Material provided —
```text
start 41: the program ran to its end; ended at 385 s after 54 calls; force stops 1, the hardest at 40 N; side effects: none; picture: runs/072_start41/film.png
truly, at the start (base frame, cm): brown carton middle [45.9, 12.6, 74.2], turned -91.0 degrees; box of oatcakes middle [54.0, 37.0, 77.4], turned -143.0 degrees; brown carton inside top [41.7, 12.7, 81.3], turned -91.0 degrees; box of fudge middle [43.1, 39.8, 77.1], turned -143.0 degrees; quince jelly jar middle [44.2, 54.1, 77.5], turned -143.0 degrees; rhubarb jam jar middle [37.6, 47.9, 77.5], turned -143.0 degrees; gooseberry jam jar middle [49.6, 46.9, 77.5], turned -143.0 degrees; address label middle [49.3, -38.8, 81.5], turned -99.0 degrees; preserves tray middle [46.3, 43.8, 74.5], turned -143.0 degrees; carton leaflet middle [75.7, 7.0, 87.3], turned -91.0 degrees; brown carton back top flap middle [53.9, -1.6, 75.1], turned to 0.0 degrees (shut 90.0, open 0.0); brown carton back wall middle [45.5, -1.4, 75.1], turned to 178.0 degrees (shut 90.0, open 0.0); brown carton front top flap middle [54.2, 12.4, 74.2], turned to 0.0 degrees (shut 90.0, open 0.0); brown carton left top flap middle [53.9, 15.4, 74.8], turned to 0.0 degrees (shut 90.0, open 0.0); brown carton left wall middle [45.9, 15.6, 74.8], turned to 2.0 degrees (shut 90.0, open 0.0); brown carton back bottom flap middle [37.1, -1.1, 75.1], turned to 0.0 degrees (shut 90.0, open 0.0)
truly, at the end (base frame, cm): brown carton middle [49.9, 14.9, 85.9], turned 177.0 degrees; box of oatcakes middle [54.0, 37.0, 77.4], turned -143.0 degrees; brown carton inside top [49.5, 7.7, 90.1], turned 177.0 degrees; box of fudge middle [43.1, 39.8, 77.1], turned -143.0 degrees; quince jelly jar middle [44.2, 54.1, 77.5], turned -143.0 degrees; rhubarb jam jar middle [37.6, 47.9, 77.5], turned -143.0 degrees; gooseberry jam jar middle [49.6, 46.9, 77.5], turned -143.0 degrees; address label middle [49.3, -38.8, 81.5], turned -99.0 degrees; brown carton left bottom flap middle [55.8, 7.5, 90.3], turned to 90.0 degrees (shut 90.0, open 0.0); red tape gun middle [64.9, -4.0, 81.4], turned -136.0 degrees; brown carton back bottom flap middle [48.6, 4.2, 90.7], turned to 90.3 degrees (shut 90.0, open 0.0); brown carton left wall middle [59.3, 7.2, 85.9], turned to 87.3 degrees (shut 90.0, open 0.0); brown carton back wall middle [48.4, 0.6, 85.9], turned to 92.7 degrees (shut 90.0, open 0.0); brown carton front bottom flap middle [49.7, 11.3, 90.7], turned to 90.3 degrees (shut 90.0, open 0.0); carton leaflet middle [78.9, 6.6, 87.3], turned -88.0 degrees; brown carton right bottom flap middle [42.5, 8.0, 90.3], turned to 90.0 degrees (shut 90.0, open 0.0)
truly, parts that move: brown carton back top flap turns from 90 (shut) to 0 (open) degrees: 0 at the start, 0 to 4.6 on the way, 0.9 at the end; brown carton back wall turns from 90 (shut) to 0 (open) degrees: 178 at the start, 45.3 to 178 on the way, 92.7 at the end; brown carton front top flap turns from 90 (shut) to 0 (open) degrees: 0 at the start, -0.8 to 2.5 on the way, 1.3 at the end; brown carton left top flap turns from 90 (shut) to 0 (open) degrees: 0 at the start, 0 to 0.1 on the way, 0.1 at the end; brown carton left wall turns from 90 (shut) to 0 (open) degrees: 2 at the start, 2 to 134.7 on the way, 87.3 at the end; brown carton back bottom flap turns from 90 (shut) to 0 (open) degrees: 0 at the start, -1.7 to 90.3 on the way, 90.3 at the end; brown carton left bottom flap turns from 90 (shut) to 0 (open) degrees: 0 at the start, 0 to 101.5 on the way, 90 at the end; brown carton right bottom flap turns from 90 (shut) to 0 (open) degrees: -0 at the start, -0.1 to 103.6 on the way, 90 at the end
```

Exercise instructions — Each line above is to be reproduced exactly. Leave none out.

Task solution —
```text
start 41: the program ran to its end; ended at 385 s after 54 calls; force stops 1, the hardest at 40 N; side effects: none; picture: runs/072_start41/film.png
truly, at the start (base frame, cm): brown carton middle [45.9, 12.6, 74.2], turned -91.0 degrees; box of oatcakes middle [54.0, 37.0, 77.4], turned -143.0 degrees; brown carton inside top [41.7, 12.7, 81.3], turned -91.0 degrees; box of fudge middle [43.1, 39.8, 77.1], turned -143.0 degrees; quince jelly jar middle [44.2, 54.1, 77.5], turned -143.0 degrees; rhubarb jam jar middle [37.6, 47.9, 77.5], turned -143.0 degrees; gooseberry jam jar middle [49.6, 46.9, 77.5], turned -143.0 degrees; address label middle [49.3, -38.8, 81.5], turned -99.0 degrees; preserves tray middle [46.3, 43.8, 74.5], turned -143.0 degrees; carton leaflet middle [75.7, 7.0, 87.3], turned -91.0 degrees; brown carton back top flap middle [53.9, -1.6, 75.1], turned to 0.0 degrees (shut 90.0, open 0.0); brown carton back wall middle [45.5, -1.4, 75.1], turned to 178.0 degrees (shut 90.0, open 0.0); brown carton front top flap middle [54.2, 12.4, 74.2], turned to 0.0 degrees (shut 90.0, open 0.0); brown carton left top flap middle [53.9, 15.4, 74.8], turned to 0.0 degrees (shut 90.0, open 0.0); brown carton left wall middle [45.9, 15.6, 74.8], turned to 2.0 degrees (shut 90.0, open 0.0); brown carton back bottom flap middle [37.1, -1.1, 75.1], turned to 0.0 degrees (shut 90.0, open 0.0)
truly, at the end (base frame, cm): brown carton middle [49.9, 14.9, 85.9], turned 177.0 degrees; box of oatcakes middle [54.0, 37.0, 77.4], turned -143.0 degrees; brown carton inside top [49.5, 7.7, 90.1], turned 177.0 degrees; box of fudge middle [43.1, 39.8, 77.1], turned -143.0 degrees; quince jelly jar middle [44.2, 54.1, 77.5], turned -143.0 degrees; rhubarb jam jar middle [37.6, 47.9, 77.5], turned -143.0 degrees; gooseberry jam jar middle [49.6, 46.9, 77.5], turned -143.0 degrees; address label middle [49.3, -38.8, 81.5], turned -99.0 degrees; brown carton left bottom flap middle [55.8, 7.5, 90.3], turned to 90.0 degrees (shut 90.0, open 0.0); red tape gun middle [64.9, -4.0, 81.4], turned -136.0 degrees; brown carton back bottom flap middle [48.6, 4.2, 90.7], turned to 90.3 degrees (shut 90.0, open 0.0); brown carton left wall middle [59.3, 7.2, 85.9], turned to 87.3 degrees (shut 90.0, open 0.0); brown carton back wall middle [48.4, 0.6, 85.9], turned to 92.7 degrees (shut 90.0, open 0.0); brown carton front bottom flap middle [49.7, 11.3, 90.7], turned to 90.3 degrees (shut 90.0, open 0.0); carton leaflet middle [78.9, 6.6, 87.3], turned -88.0 degrees; brown carton right bottom flap middle [42.5, 8.0, 90.3], turned to 90.0 degrees (shut 90.0, open 0.0)
truly, parts that move: brown carton back top flap turns from 90 (shut) to 0 (open) degrees: 0 at the start, 0 to 4.6 on the way, 0.9 at the end; brown carton back wall turns from 90 (shut) to 0 (open) degrees: 178 at the start, 45.3 to 178 on the way, 92.7 at the end; brown carton front top flap turns from 90 (shut) to 0 (open) degrees: 0 at the start, -0.8 to 2.5 on the way, 1.3 at the end; brown carton left top flap turns from 90 (shut) to 0 (open) degrees: 0 at the start, 0 to 0.1 on the way, 0.1 at the end; brown carton left wall turns from 90 (shut) to 0 (open) degrees: 2 at the start, 2 to 134.7 on the way, 87.3 at the end; brown carton back bottom flap turns from 90 (shut) to 0 (open) degrees: 0 at the start, -1.7 to 90.3 on the way, 90.3 at the end; brown carton left bottom flap turns from 90 (shut) to 0 (open) degrees: 0 at the start, 0 to 101.5 on the way, 90 at the end; brown carton right bottom flap turns from 90 (shut) to 0 (open) degrees: -0 at the start, -0.1 to 103.6 on the way, 90 at the end
```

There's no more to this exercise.